How do we avoid the discomforts of cold and heat? Okay, let's invent clothing. Then. Let's invent climate controlled environments and homes. Right? We've solved all of these problems using our brains.

And this has been the driving factor for the evolution of intelligence itself. What? Right now, we are, ironically, in a position where we have to use our intelligence that has evolved over these millennia to understand that solving all of those problems, the removal of all these hermetic stressors from our life, which drove intelligence development in the first place, is now causing massive health problems.

So we have to use that evolved intelligence to now consciously and intentionally reintroduce all of those ancestral discomforts and stresses that we once had embedded into our lives that were such a great annoyance to us that we went to such great lengths to solve and the human condition always so fascinating.

Yes, I think that's a great place to stop and let you all kind of ponder that, because there's a lot to ponder there. Well, where can I mean, we've got a lot going on here.

Where can the ladies learn more? Because I'm sure they want to. Yeah, they can go to my website, the energy blueprint.com and, and my new brand that I just launched is called Human Optimization Icon.

Of course it's called that perfect. Perfect title for you. Well thank you. It's always a pleasure. I always get my brain stimulated and learn a lot and evolve my own intelligence when I get to hang out and listen to you.

It's always such a pleasure. Doctor stills, thank you so much for having me. Thank you for being here. And thank you, everyone. So, you know, a little a little self, self control.

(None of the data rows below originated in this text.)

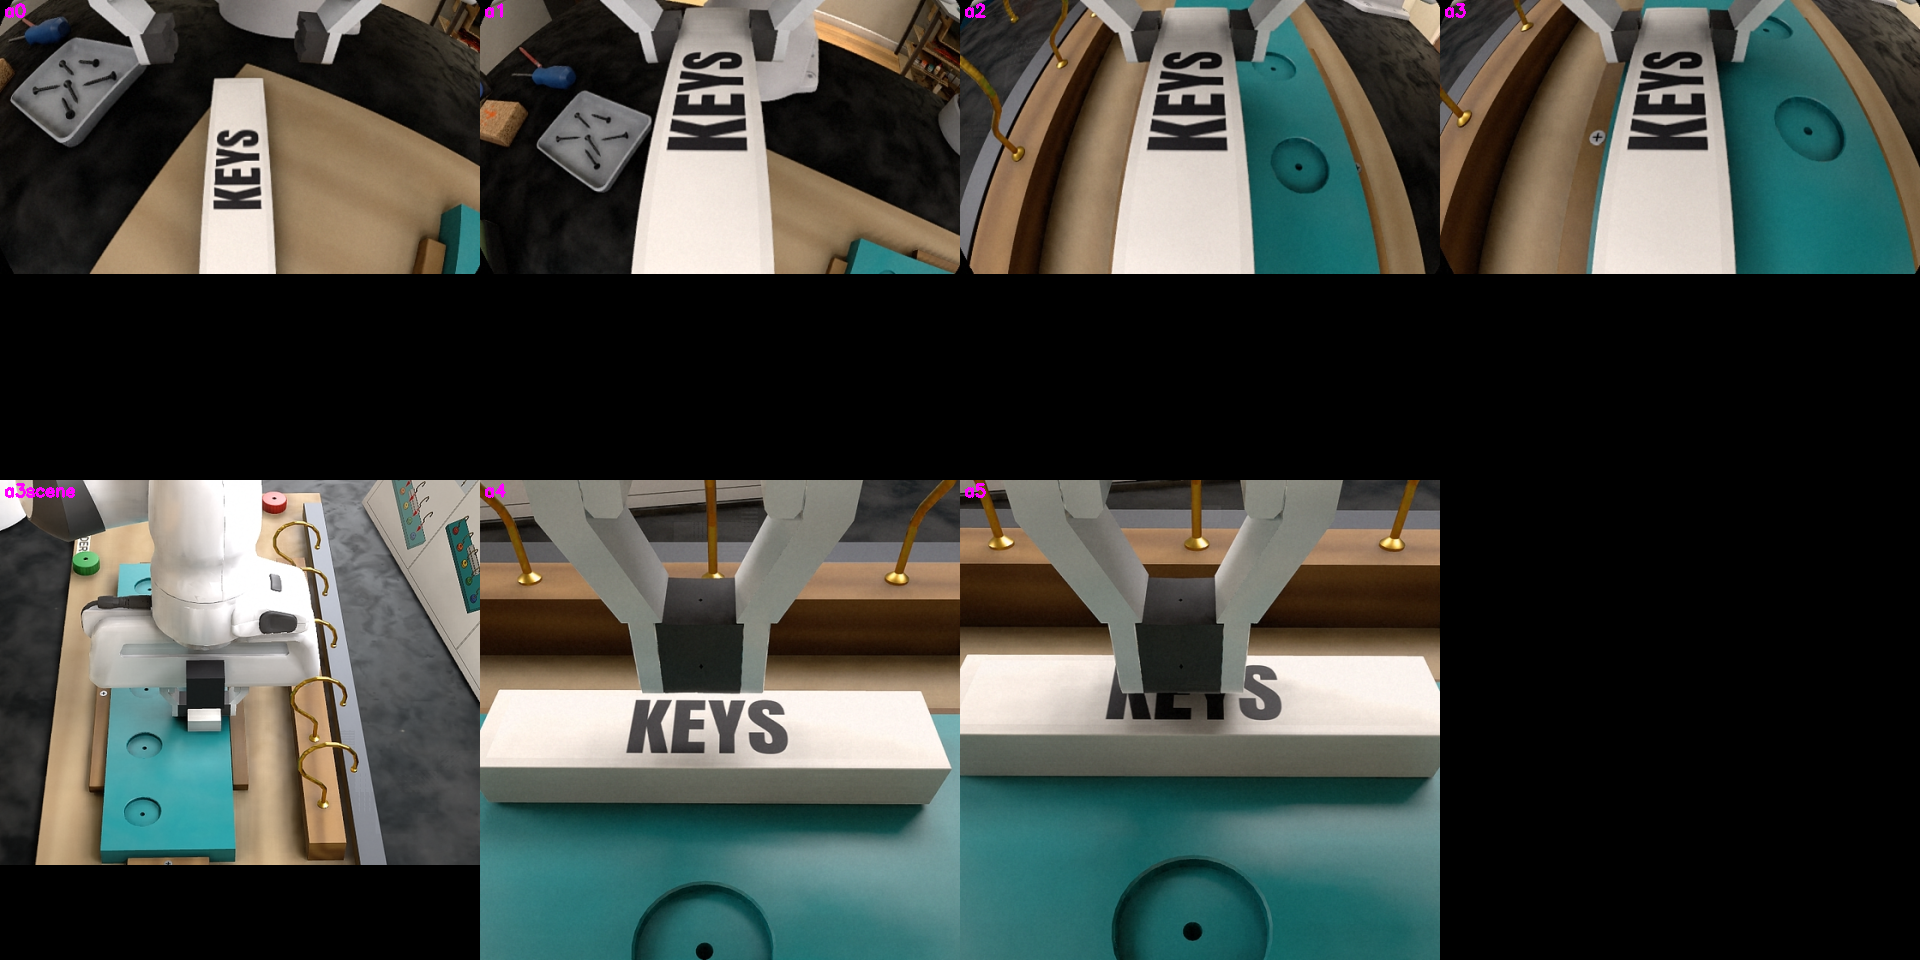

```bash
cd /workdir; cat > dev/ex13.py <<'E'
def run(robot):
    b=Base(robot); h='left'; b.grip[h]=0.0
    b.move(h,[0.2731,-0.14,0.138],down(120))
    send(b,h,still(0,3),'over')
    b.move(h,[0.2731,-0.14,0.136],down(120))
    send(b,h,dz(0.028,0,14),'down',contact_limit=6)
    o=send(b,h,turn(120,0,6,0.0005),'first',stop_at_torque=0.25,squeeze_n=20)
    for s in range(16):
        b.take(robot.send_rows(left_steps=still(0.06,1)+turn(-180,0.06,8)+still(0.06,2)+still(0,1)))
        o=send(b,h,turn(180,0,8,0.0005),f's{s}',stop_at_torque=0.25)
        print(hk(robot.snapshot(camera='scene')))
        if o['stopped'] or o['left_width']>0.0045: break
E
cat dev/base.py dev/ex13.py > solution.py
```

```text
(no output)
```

Now we have to kind of, you know, say what are we going to do. What are you going to turn off this? Because there hasn't been a lot of hermetic stress sitting in front of the computer, unless you're listening while you're out hiking or something.

But what can you do to bring a little more hermetic stress into your life? Sounds like the opposite of what we'd be telling you, but stress can be good in the right, in the right amounts, and in the right way. So.

All right, so go get go get stressed and we will see you soon.